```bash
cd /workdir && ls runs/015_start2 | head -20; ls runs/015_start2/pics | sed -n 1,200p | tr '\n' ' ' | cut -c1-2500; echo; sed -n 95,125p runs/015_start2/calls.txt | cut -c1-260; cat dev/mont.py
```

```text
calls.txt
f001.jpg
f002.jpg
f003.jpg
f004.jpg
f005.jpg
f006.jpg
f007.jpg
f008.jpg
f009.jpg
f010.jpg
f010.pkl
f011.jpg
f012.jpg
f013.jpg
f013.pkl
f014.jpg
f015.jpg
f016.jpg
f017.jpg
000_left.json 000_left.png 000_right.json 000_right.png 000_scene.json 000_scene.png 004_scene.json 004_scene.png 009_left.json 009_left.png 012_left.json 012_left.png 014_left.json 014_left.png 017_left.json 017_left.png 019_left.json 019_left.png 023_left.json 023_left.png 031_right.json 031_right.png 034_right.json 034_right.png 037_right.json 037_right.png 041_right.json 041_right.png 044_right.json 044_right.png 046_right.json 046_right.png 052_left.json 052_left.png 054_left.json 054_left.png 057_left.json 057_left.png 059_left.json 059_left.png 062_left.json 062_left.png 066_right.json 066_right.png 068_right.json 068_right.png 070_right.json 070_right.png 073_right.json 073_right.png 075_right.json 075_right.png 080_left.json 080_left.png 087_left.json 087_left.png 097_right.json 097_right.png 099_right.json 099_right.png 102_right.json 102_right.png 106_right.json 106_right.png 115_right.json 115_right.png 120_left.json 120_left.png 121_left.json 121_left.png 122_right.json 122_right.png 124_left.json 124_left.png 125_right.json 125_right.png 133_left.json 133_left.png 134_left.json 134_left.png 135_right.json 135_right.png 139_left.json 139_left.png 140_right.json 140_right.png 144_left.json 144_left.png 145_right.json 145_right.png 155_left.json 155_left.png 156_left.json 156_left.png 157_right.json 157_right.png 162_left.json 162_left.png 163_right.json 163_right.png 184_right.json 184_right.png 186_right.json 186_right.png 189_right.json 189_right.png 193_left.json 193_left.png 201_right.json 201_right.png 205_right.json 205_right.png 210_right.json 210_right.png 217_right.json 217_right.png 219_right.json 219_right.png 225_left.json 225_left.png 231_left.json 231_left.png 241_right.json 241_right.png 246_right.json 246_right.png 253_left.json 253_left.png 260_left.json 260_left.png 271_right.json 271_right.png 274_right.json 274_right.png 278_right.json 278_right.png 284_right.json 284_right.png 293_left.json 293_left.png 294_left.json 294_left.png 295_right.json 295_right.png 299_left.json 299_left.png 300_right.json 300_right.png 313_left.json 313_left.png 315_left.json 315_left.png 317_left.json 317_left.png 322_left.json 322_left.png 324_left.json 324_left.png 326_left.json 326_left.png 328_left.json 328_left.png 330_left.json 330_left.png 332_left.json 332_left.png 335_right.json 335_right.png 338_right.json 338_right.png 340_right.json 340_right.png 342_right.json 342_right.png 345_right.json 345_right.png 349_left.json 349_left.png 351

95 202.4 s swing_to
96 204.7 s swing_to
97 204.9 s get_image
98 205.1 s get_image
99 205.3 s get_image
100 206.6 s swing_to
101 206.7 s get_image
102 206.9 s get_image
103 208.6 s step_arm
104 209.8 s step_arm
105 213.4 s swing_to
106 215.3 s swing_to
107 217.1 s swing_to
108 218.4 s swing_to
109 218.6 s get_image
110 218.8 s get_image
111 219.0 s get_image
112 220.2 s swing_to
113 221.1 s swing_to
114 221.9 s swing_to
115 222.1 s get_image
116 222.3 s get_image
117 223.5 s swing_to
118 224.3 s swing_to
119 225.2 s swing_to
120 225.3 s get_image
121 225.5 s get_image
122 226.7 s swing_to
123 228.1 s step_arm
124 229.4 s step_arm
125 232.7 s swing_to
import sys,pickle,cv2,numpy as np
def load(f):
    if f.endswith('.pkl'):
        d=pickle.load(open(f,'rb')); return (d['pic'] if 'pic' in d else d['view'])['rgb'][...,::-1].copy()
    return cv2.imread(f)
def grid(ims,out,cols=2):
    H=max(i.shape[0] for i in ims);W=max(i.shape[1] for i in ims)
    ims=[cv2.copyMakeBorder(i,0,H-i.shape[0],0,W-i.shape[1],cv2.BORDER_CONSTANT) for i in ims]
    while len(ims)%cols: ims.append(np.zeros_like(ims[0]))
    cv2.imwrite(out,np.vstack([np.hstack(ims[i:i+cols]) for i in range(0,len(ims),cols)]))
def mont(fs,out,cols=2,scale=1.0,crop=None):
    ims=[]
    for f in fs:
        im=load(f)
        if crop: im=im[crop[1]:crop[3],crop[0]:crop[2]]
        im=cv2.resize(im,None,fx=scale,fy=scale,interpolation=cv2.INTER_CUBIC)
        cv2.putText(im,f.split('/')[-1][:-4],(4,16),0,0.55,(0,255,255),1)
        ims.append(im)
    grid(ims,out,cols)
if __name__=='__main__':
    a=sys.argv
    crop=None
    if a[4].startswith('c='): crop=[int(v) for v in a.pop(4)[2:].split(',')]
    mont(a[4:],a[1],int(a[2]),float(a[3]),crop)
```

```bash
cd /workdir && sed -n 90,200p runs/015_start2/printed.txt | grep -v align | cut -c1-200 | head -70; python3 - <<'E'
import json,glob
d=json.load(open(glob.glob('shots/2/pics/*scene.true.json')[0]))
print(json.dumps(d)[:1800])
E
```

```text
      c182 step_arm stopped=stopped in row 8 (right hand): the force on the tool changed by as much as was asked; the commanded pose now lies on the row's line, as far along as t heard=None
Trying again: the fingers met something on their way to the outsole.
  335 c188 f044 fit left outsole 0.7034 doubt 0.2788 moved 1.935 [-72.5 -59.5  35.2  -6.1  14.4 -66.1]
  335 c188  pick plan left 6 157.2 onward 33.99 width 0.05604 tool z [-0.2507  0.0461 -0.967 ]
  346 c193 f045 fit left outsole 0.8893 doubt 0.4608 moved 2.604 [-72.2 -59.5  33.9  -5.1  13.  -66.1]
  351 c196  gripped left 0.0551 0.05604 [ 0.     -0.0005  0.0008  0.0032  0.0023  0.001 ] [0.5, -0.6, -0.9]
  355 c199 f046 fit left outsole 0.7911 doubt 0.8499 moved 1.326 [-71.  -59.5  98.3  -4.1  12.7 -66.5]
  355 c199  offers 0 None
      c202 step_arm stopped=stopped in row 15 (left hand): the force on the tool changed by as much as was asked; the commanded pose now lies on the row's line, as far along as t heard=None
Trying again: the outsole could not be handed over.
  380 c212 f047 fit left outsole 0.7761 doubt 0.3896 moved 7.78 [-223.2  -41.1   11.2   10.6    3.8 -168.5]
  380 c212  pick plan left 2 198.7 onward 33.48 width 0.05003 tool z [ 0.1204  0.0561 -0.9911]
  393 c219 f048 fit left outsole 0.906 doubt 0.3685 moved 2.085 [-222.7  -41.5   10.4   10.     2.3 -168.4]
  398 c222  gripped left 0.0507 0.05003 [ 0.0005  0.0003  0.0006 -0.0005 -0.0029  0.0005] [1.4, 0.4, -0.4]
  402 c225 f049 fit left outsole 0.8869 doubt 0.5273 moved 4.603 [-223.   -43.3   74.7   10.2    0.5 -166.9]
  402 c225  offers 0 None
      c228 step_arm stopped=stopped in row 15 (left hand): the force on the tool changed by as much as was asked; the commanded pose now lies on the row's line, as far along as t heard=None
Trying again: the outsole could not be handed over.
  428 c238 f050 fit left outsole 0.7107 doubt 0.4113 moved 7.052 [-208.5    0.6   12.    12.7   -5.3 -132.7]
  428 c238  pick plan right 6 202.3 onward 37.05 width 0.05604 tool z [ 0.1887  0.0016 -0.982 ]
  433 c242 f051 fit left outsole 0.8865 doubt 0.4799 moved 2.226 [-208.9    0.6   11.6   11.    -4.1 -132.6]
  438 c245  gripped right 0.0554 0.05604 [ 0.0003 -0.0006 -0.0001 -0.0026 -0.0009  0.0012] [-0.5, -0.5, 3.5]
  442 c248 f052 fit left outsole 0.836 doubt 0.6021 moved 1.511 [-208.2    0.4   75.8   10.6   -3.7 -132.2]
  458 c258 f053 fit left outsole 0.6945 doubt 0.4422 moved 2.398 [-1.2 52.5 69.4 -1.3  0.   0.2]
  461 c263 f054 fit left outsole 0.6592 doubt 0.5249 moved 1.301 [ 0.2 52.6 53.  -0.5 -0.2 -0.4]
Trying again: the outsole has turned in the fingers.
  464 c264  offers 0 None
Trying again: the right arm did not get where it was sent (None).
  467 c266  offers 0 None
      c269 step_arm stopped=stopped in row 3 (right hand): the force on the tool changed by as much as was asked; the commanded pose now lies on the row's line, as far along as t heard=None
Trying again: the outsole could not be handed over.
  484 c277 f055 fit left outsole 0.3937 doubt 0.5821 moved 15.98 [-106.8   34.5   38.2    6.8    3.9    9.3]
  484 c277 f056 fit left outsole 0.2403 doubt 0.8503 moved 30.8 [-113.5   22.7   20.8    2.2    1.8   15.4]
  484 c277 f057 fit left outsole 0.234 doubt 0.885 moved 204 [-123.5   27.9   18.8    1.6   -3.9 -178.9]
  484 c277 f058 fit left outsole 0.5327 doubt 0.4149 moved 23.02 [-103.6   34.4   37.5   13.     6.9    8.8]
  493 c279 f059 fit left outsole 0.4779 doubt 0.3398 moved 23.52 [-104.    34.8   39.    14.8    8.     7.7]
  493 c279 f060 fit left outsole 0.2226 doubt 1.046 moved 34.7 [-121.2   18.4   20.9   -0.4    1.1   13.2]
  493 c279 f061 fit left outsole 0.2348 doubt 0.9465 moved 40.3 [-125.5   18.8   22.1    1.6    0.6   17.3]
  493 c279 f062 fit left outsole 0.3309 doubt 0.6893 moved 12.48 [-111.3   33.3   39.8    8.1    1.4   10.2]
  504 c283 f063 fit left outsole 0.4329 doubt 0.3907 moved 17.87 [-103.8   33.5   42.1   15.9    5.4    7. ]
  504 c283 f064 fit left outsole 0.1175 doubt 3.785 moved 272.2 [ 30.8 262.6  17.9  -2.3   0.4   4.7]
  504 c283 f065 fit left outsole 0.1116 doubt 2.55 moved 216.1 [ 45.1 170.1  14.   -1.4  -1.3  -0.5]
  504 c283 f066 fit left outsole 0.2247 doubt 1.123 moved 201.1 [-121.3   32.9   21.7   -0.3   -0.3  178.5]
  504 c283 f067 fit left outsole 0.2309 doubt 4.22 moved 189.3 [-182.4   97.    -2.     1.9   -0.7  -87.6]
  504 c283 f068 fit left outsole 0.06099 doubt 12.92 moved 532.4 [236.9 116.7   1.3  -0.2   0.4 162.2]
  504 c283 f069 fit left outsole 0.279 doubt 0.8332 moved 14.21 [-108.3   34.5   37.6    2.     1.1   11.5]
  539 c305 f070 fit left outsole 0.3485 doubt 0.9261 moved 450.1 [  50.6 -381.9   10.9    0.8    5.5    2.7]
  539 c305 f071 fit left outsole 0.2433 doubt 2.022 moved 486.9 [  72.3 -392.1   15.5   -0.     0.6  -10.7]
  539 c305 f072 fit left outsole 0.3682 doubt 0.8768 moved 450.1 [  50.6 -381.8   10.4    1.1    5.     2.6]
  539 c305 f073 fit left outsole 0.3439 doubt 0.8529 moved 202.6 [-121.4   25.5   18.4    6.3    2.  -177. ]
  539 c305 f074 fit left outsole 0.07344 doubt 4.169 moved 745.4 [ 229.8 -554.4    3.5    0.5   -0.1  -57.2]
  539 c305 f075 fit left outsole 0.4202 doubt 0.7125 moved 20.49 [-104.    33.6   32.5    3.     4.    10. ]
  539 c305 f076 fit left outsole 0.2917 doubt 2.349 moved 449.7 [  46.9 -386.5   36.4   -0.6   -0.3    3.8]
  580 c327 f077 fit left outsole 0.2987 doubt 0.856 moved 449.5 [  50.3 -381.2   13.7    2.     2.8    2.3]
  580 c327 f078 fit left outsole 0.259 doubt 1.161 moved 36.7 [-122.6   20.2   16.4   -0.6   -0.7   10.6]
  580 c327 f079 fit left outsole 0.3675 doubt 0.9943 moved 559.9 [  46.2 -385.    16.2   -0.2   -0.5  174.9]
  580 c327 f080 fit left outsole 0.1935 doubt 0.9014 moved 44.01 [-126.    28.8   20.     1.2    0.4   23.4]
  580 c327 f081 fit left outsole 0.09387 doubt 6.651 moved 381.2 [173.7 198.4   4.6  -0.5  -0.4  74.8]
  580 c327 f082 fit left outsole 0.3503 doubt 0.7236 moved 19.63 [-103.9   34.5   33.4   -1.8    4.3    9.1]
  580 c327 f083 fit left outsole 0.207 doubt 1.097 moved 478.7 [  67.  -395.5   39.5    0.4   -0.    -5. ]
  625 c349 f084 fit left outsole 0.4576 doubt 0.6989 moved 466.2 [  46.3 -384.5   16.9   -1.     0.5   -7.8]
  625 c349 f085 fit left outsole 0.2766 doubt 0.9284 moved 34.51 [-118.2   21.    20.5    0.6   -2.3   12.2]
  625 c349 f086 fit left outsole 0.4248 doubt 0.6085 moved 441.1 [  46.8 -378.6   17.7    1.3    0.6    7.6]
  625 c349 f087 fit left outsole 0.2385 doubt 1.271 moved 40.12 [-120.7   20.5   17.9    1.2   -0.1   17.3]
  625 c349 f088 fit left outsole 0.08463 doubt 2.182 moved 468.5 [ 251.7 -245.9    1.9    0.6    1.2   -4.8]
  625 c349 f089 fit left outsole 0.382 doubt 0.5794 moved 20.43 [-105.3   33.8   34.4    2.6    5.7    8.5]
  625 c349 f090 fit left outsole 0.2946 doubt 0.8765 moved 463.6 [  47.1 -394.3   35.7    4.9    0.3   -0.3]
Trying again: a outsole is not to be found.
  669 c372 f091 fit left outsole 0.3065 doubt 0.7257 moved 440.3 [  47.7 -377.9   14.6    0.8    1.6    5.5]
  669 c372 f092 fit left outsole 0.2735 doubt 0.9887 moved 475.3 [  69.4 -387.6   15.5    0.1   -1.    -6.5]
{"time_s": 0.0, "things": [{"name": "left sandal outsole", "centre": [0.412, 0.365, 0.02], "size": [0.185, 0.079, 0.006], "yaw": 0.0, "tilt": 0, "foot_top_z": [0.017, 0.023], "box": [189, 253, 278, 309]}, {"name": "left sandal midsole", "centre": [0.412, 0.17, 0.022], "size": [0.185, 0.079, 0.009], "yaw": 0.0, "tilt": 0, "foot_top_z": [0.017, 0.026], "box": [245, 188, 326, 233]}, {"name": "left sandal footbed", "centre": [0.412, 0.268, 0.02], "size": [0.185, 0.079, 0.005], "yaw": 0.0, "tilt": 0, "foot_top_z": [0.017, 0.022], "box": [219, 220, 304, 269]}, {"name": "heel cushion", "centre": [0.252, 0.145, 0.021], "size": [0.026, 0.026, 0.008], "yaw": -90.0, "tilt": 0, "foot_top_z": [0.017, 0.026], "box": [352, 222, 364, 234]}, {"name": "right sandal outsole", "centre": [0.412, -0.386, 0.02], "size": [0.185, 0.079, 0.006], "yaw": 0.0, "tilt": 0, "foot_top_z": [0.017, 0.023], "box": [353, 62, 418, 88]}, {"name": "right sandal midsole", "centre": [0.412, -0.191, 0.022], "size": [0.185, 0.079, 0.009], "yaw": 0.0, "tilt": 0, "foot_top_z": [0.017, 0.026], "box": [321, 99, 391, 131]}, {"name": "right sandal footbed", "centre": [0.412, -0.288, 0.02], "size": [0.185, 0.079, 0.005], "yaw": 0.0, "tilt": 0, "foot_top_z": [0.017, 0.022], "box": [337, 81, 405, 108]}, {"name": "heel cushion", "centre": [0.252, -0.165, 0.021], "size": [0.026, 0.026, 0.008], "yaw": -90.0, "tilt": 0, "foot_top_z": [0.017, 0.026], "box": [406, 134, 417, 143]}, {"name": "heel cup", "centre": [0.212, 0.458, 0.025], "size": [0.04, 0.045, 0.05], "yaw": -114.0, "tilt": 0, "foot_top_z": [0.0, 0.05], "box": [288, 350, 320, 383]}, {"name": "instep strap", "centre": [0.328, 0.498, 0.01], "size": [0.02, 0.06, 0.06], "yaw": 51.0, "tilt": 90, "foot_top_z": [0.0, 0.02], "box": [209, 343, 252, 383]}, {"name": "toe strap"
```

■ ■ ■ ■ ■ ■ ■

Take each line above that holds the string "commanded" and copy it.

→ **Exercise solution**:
      c182 step_arm stopped=stopped in row 8 (right hand): the force on the tool changed by as much as was asked; the commanded pose now lies on the row's line, as far along as t heard=None
      c202 step_arm stopped=stopped in row 15 (left hand): the force on the tool changed by as much as was asked; the commanded pose now lies on the row's line, as far along as t heard=None
      c228 step_arm stopped=stopped in row 15 (left hand): the force on the tool changed by as much as was asked; the commanded pose now lies on the row's line, as far along as t heard=None
      c269 step_arm stopped=stopped in row 3 (right hand): the force on the tool changed by as much as was asked; the commanded pose now lies on the row's line, as far along as t heard=None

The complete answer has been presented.